Nutri-Score ist eine freiwillige Lebensmittel-Kennzeichnung durch die Produzenten. Sie zeigt auf, wie ausgewogen ein Produkt auf einer Skala von A bis E zusammengesetzt ist.
zvg
Eine Kennzeichnung von Hartkäse mit dem Nutri-Score hat keine grossen Auswirkungen auf das Kaufverhalten der Verbraucherinnen und Verbraucher.
Keinen Effekt
Aber der Erfolg einer Nährwertkennzeichnung auf der Vorderseite von Lebensmittelverpackungen scheint vom kulturellen und marktwirtschaftlichen Kontext des Landes abzuhängen, in dem sie eingeführt wird. Das legt eine wissenschaftliche Studie nahe, die im Fachmagazin «Food Policy» erschienen ist.
Darin hat ein Mailänder Forschungsteam untersucht, wie sich ein Nutri-Score der Qualitätsstufe «D» – also die zweitschlechteste Bewertung der Nährwertzusammensetzung dieser fünfstufigen Skala – auf die Kaufabsicht und die gesundheitliche Bewertung von Hartkäseprodukten in Italien und den Niederlanden auswirkt. Dabei wurden Produkte mit und ohne geografische Herkunftsangaben verwendet. Laut der Studie kann ein Nutri-Score D zwar die wahrgenommene gesundheitliche Qualität mindern, insgesamt fand das Team aber keinen signifikanten Effekt auf das Kaufverhalten. Allerdings gab es durchaus Unterschiede zwischen den italienischen und niederländischen Versuchspersonen.

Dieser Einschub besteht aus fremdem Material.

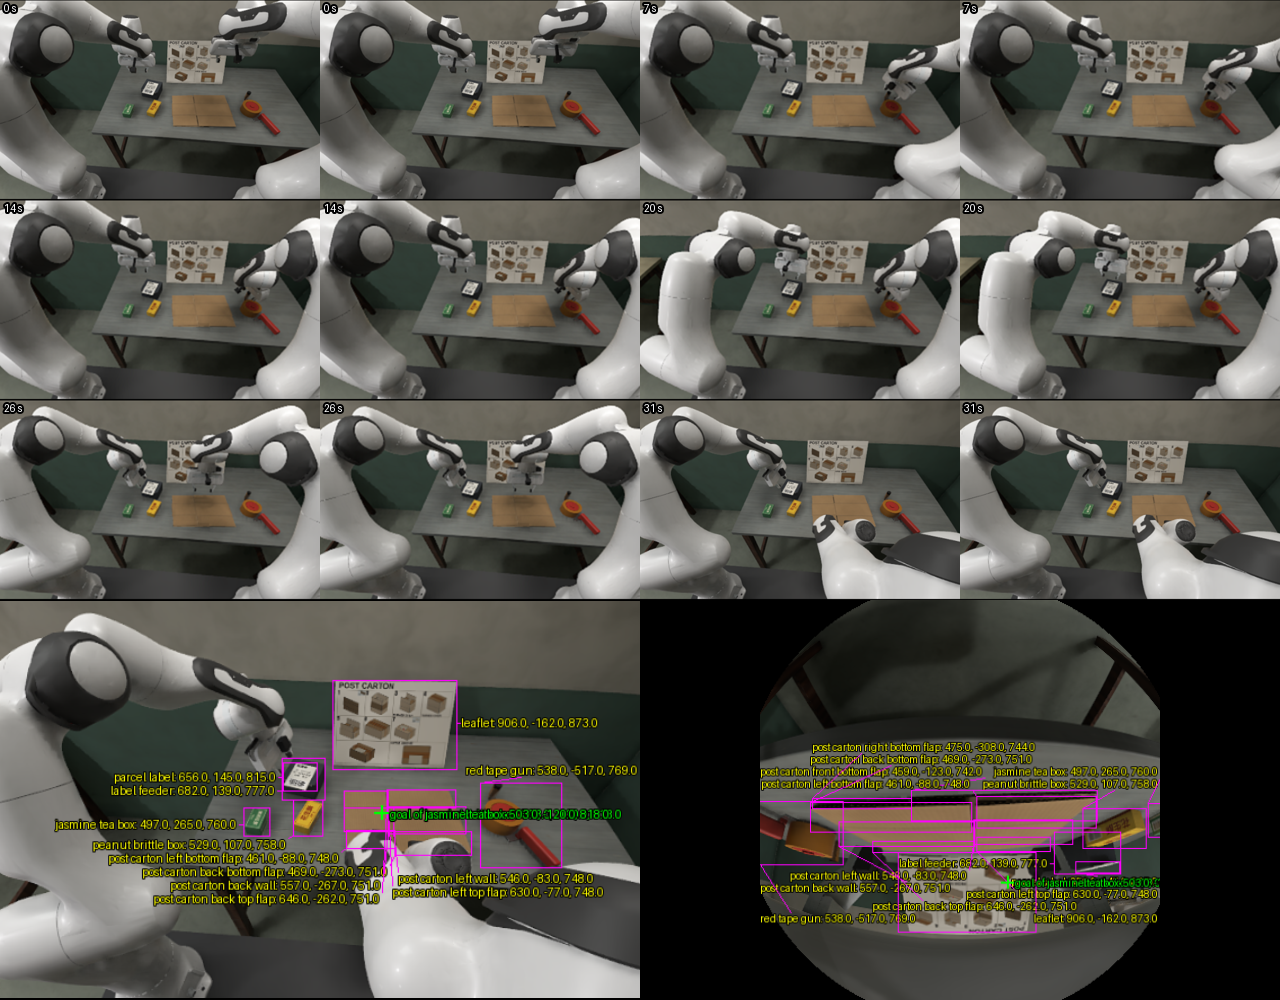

Unterschiede zwischen Italien und den Niederlanden
In Online-Experimenten hatten die Forschenden verglichen, wie Personen auf einen Hartkäse reagieren, wenn dieser gar kein Label, den Nutri-Score mit der Stufe D, eine geschützte Ursprungsbezeichnung (g. U.) oder beide Label aufwies. Zudem wurde die wahrgenommene gesundheitliche Qualität des Produktes abgefragt.
Die Ergebnisse zeigten, dass ein Nutri-Score-Label die Kaufabsicht und die Gesundheitseinschätzung der Italienerinnen und Italiener nicht zu beeinflussen schien. Die niederländischen Versuchspersonen reagierten hingegen ambivalenter darauf. Während der Käse von ihnen als weniger gesund eingestuft wurde, konnte eine Ursprungsbezeichnung den negativen Effekt abmildern. Diese Angabe kann den Wissenschaftlerinnen und Wissenschaftlern zufolge also ungünstige Nährwertinformationen in Teilen ausgleichen. Zudem reagierten die Niederländerinnen und Niederländer auch zum Teil positiv auf den Nutri-Score, was die Forschenden damit erklären, dass sie die zusätzlichen Informationen trotz des schlechten Nährwertes schätzen.
Bedeutung kultureller Unterschiede
Der Studie zufolge wurde die Analyse in diesen beiden EU-Mitgliedstaaten durchgeführt, da sie sich hinsichtlich der Verbreitung geografischer Angaben (g. g. A.) stark unterscheiden. Italien habe über 300 registrierte Lebensmittelprodukte mit einer Ursprungsbezeichnung, während es in den Niederlanden weniger als 15 seien.
Die Autorinnen und Autoren schliessen aus der Untersuchung, dass in Ländern wie Italien, wo die geografischen Angaben bekannt sind, die Einführung zusätzlicher Kennzeichnungen wie dem Nutri-Score möglicherweise nur begrenzte Auswirkungen auf das Kaufverhalten hat. In Ländern, die mit der Ursprungsbezeichnung weniger vertraut sind – wie beispielsweise den Niederlanden – scheint der Nutri-Score die Wahrnehmung der Konsumentinnen und Konsumenten stärker zu beeinflussen.
Darauf müssten Politikerinnen und Politiker bei ihrer Entscheidungsfindung zu einer einheitlichen unionsweiten Kennzeichnung für Lebensmittel achten, appellierten die Forschenden.